Figure 6. Clinical features of ciliopathy patients with mutations in validated hits PIBF1 or C21orf2

(a-c) Brain MRI findings for PIBF1-related Joubert syndrome in individual H1-4. Molar tooth sign with moderate vermis hypoplasia, elevated and thickened superior cerebellar peduncles (arrowhead), and superior cerebellar dysplasia (arrow) indicated. (a) is a T1-weighted and (b-c) are T2-weighted images. (d-l) Clinical features of individuals with C21orf2 mutations including narrow and deformed thorax in UCL 78.1 (d-f; child), UCL-111.1 (g; child) and CR-F024.1 (i-j; adult). UCL78.1 presented with a slightly dysplastic pelvis (h) in later childhood. Examples of fundoscopy images revealing mild pigmentary depositions and some mottling shown for CR-F024.1 (k) and 111.2 (l); both patients were clinically blind at the time of examination. (m) Upper panel: schematic of the PIBF1 protein (NP_006337.2) showing the approximate positions of coiled coil domains (green boxes) and the p.Asp637Ala mutation. Lower panel: schematic of the C21orf2 protein (NP_004919.1) showing the positions of three leucine-rich repeats (LRR1-3, blue boxes), an LRRCT motif occurring C-terminal to LRRs (green box) and mutations.

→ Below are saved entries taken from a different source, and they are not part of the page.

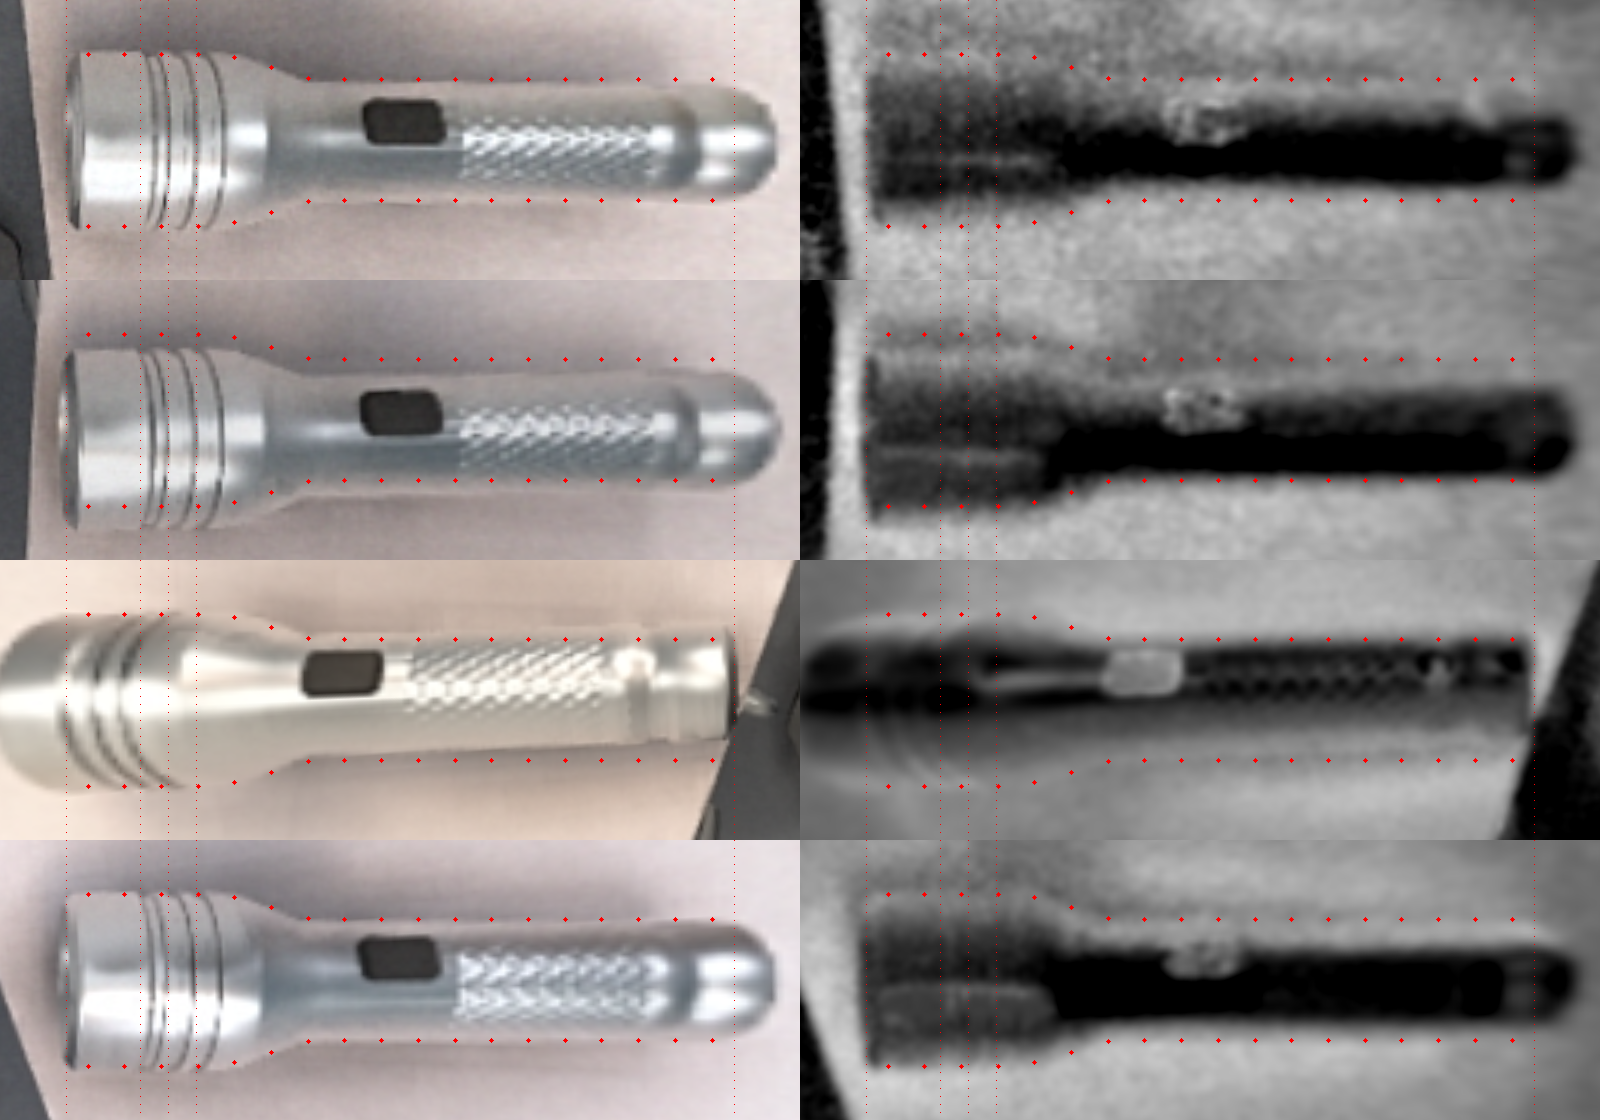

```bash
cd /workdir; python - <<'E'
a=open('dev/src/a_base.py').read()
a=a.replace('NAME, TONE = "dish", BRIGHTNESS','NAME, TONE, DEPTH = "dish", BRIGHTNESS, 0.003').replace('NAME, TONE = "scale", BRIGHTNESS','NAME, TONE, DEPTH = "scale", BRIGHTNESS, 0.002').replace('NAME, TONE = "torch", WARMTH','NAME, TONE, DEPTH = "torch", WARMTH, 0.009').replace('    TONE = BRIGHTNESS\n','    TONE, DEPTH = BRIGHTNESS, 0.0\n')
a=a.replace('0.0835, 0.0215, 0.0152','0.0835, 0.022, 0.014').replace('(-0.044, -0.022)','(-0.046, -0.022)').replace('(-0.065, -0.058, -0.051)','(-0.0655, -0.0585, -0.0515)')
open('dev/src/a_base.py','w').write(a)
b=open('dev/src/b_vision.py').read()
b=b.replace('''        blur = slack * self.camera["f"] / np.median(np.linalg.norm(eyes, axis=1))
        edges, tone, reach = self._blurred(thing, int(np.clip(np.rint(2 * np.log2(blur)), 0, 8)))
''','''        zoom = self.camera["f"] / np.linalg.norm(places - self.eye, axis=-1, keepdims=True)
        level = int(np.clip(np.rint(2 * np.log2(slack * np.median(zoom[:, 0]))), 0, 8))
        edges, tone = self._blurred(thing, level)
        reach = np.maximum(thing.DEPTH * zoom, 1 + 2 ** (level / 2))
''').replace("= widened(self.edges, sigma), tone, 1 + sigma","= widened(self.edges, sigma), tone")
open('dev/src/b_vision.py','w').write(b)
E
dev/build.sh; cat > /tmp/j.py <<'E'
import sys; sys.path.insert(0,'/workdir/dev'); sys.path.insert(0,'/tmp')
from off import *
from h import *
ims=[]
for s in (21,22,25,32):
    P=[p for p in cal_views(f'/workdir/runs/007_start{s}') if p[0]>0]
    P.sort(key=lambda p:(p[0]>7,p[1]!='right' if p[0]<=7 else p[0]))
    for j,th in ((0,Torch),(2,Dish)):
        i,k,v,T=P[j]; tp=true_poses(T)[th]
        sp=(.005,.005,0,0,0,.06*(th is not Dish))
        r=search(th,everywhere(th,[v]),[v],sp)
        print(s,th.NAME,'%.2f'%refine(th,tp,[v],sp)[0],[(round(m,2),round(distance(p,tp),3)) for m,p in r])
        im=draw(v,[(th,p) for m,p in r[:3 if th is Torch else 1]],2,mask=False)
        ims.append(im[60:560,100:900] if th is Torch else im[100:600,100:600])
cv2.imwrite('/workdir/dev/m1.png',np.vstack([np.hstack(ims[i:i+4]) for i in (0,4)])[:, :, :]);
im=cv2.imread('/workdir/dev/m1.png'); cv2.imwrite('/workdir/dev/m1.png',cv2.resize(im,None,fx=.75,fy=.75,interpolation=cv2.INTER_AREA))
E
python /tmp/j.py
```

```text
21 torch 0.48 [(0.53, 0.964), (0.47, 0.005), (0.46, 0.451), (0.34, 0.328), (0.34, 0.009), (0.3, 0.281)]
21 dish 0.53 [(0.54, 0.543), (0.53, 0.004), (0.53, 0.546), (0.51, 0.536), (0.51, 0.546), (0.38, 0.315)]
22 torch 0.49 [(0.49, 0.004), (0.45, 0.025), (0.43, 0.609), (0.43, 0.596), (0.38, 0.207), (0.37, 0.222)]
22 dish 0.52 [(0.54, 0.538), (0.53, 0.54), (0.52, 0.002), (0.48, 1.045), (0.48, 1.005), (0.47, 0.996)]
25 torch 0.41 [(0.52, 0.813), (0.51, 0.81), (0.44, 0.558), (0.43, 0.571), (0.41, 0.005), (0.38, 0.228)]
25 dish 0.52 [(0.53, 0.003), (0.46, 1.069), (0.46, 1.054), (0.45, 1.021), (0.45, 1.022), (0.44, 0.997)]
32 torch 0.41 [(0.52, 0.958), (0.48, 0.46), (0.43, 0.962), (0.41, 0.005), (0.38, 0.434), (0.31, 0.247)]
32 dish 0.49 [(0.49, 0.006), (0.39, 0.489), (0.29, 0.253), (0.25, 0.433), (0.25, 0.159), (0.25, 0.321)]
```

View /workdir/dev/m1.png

Figure 7. Validated hit C21orf2 forms a ciliary functional module with NEK1 and SPATA7

(a) Interactions between C21orf2, NEK1 and SPATA7 were identified by tandem affinity purification. The values indicate sequence coverage of identified prey peptides (horizontal) co-purified with specific bait proteins (vertical); see Suppl. Table 8 for details. (b) Reciprocal coimmunoprecipitation of HA-C21orf2 and both NTAP-NEK1, and NTAP-SPATA7 (5% input: panels 1 and 2; immunoprecipitation (IP) assays in panels 3 to 6), but not the negative control HA-LRRK2 (LRR; panels 4 and 6: lanes 2 and 4) following immunoblot (IB) detection of either the HA or FLAG (Strep-tag II-FLAG, NTAP) epitopes. (c) FLAG-NEK1 coimmunoprecipitates wild-type (WT) C21orf2 (panel 4, lane 1; indicated by arrow), but not p.Arg73Pro or p.Leu224Pro mutant C21orf2 (panel 4, lanes 2 & 3) or the negative control HA-LRRK2 (LRR; lanes 4 to 6). Positive control co-IP (NPHP4-RPGRIP1L) is in lane 7, 10% input is shown in panels 1 and 2 and IP assays in panels 3 to 6. IgG heavy chain (HC) is indicated in panel 4. (d) Antisense morpholino oligonucleotide (MO1) injection against zebrafish nek1 resulted in ciliopathy phenotypes (ventrally curved body axis, hydrocephalus, smaller eyes and otolith defects at 3-4 dpf; upper and middle panels, otoliths indicated by arrowheads; scale bars = 500 or 50 μm, respectively). Lower panels: cartilage visualisation using Alcian Blue staining 4.5 dpf revealed impaired craniofacial cartilage development in nek1 morphants compared to control MO-injected embryos. These defects resembled, but were less severe, than those for zebrafish smo mutant embryos. Scale bar = 200 μm. (e) Co-injection of 1.5ng nek1 MO1 with 150pg human wild-type (WT) C21orf2 RNA (three independent experiments, total n=76 embryos) caused significant but incomplete phenotypic rescue, whereas RNA expressing the C21orf2 missense mutation p.Arg73Pro (C21orf2-p.Arg73Pro; three experiments, total n=72 embryos) rescued less effectively compared to negative control (#). Co-injection of 150pg C21orf2-p.Leu224Pro (three experiments, total n=91 embryos) had a marginal effect on rescue. Significance of pair-wise comparisons with the negative nek1 MO1-only control (#), or other comparisons indicated by braces, are: n.s., not significant; * p<0.05, ** p<0.01, **** p<0.0001 (unpaired two-tailed Student’s t-test).